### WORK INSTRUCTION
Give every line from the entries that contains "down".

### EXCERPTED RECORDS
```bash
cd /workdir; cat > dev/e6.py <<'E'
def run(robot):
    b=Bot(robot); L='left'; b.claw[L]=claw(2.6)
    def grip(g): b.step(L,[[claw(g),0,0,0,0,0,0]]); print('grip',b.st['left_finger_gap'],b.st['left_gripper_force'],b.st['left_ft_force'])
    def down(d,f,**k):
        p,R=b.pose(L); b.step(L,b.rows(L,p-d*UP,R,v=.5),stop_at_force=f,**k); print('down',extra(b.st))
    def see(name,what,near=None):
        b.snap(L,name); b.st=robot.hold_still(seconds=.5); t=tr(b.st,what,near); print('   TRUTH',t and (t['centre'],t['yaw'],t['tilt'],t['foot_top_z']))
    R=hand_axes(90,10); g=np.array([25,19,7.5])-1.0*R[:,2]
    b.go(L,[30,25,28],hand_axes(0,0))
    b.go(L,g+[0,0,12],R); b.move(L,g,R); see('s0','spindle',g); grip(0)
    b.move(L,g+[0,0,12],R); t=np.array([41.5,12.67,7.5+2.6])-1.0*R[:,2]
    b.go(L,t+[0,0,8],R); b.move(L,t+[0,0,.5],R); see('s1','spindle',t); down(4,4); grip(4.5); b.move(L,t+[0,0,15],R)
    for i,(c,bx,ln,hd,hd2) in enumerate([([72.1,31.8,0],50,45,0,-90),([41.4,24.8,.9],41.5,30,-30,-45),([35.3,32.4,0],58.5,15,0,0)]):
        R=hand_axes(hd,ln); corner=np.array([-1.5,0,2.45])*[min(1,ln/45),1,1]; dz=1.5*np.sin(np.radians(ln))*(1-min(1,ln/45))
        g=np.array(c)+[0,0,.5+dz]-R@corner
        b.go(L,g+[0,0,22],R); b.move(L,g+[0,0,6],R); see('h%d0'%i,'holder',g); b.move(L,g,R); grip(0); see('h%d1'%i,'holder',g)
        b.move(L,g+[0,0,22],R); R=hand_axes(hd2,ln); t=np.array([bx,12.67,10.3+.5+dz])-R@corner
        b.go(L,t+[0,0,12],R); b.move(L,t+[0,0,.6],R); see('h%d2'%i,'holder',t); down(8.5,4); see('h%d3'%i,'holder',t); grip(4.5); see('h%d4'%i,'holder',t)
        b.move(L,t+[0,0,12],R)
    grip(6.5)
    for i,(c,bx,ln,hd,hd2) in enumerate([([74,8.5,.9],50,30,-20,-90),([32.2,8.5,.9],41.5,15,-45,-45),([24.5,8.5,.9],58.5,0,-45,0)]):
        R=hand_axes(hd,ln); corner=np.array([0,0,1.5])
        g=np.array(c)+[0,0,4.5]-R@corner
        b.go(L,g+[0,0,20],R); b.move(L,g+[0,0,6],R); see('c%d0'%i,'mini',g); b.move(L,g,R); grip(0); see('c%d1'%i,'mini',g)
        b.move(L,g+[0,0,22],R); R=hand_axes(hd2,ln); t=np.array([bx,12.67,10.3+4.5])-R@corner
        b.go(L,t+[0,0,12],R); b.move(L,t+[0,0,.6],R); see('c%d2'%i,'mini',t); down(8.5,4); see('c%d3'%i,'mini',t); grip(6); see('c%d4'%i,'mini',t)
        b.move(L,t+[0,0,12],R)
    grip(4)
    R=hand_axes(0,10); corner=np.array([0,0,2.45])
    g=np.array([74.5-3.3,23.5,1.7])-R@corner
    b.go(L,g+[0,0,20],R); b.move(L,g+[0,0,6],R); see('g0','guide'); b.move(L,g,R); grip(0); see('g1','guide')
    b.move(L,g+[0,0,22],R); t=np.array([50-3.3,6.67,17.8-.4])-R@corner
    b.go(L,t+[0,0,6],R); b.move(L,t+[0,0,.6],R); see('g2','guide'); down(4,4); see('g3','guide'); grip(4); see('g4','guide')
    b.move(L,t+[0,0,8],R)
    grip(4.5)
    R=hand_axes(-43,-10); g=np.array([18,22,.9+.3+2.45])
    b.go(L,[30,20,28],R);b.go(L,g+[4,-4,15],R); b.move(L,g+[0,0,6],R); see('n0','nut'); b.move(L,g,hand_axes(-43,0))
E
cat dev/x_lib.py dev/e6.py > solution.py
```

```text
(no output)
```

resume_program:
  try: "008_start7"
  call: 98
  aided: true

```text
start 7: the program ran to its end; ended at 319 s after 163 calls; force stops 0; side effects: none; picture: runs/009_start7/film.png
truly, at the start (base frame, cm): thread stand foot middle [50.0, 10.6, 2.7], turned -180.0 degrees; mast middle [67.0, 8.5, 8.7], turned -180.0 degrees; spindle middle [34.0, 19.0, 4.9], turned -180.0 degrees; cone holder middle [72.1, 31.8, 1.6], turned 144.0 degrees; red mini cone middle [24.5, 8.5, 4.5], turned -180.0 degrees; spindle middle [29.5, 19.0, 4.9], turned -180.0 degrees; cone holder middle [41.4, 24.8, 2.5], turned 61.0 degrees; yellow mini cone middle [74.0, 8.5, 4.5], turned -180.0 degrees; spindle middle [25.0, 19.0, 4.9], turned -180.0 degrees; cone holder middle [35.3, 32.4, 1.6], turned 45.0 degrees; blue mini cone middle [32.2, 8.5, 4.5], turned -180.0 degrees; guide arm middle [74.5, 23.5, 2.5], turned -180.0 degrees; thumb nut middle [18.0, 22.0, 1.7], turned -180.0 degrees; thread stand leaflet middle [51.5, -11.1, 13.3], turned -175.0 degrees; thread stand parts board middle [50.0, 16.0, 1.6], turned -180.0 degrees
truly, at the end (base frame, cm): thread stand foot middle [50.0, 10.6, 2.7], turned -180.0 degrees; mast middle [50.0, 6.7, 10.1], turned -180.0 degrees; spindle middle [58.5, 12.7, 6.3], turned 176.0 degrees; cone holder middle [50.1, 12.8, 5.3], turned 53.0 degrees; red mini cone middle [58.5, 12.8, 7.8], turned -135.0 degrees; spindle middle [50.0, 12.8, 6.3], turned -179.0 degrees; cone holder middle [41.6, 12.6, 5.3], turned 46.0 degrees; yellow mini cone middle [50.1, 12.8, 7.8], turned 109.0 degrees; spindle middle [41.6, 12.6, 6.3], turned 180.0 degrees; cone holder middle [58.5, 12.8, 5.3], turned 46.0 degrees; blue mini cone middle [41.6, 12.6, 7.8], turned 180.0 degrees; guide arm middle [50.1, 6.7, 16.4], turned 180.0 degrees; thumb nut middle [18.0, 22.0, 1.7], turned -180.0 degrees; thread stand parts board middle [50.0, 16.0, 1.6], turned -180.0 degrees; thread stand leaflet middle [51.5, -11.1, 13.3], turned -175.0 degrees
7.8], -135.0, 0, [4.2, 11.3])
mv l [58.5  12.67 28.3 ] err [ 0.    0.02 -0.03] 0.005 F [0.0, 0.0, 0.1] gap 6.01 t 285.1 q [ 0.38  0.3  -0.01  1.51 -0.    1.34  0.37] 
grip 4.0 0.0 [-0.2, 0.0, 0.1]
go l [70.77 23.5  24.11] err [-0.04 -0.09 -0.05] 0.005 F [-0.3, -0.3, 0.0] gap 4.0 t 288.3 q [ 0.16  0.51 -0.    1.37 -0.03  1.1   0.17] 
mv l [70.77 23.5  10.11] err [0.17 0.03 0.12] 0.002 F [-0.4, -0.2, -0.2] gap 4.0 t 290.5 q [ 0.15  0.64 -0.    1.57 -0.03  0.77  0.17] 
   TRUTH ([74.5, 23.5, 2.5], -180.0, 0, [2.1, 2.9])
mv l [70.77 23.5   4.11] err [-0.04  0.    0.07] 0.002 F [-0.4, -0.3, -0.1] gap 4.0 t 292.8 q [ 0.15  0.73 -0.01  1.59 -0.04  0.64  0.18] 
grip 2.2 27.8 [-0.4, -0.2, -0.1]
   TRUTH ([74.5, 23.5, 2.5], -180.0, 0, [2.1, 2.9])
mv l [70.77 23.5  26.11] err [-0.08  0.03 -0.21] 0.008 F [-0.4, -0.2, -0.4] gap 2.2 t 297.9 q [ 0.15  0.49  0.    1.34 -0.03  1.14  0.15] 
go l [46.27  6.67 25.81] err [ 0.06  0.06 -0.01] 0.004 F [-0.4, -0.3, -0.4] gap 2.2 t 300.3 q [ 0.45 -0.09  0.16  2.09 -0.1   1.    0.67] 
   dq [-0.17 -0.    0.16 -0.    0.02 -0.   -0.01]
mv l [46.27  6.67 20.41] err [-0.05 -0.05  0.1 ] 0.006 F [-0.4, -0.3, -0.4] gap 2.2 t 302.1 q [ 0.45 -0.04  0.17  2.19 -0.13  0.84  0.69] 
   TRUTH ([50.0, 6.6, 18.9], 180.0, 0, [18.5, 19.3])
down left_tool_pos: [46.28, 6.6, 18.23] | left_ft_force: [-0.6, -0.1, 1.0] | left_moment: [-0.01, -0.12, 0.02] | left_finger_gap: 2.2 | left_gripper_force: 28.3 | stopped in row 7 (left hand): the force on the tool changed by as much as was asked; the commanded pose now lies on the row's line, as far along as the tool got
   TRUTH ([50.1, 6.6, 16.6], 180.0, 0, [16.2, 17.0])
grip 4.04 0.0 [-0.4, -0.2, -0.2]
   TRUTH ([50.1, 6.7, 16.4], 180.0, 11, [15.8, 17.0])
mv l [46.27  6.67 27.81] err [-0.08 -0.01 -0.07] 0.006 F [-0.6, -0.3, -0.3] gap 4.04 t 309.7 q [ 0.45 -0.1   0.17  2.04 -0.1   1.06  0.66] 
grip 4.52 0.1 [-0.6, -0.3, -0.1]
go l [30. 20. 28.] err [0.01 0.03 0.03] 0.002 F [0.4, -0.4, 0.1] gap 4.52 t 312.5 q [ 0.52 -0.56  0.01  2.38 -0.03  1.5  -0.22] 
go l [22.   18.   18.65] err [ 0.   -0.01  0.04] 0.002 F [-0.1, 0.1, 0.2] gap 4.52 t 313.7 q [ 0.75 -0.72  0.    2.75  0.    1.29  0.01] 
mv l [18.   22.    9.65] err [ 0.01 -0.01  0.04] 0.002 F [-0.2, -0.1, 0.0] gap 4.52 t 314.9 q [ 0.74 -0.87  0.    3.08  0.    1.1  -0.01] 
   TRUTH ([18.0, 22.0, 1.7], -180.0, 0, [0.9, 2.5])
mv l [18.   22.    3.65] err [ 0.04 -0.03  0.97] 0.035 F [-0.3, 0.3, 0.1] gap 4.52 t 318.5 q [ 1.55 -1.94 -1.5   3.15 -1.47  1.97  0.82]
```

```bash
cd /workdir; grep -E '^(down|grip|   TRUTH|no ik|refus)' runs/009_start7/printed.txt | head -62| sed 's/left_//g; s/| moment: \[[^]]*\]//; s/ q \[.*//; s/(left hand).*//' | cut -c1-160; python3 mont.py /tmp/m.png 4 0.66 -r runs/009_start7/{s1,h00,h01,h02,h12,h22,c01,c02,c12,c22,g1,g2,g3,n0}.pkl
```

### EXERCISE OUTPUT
    def down(d,f,**k):
        p,R=b.pose(L); b.step(L,b.rows(L,p-d*UP,R,v=.5),stop_at_force=f,**k); print('down',extra(b.st))
    b.go(L,t+[0,0,8],R); b.move(L,t+[0,0,.5],R); see('s1','spindle',t); down(4,4); grip(4.5); b.move(L,t+[0,0,15],R)
        b.go(L,t+[0,0,12],R); b.move(L,t+[0,0,.6],R); see('h%d2'%i,'holder',t); down(8.5,4); see('h%d3'%i,'holder',t); grip(4.5); see('h%d4'%i,'holder',t)
        b.go(L,t+[0,0,12],R); b.move(L,t+[0,0,.6],R); see('c%d2'%i,'mini',t); down(8.5,4); see('c%d3'%i,'mini',t); grip(6); see('c%d4'%i,'mini',t)
    b.go(L,t+[0,0,6],R); b.move(L,t+[0,0,.6],R); see('g2','guide'); down(4,4); see('g3','guide'); grip(4); see('g4','guide')
down left_tool_pos: [46.28, 6.6, 18.23] | left_ft_force: [-0.6, -0.1, 1.0] | left_moment: [-0.01, -0.12, 0.02] | left_finger_gap: 2.2 | left_gripper_force: 28.3 | stopped in row 7 (left hand): the force on the tool changed by as much as was asked; the commanded pose now lies on the row's line, as far along as the tool got
cd /workdir; grep -E '^(down|grip|   TRUTH|no ik|refus)' runs/009_start7/printed.txt | head -62| sed 's/left_//g; s/| moment: \[[^]]*\]//; s/ q \[.*//; s/(left hand).*//' | cut -c1-160; python3 mont.py /tmp/m.png 4 0.66 -r runs/009_start7/{s1,h00,h01,h02,h12,h22,c01,c02,c12,c22,g1,g2,g3,n0}.pkl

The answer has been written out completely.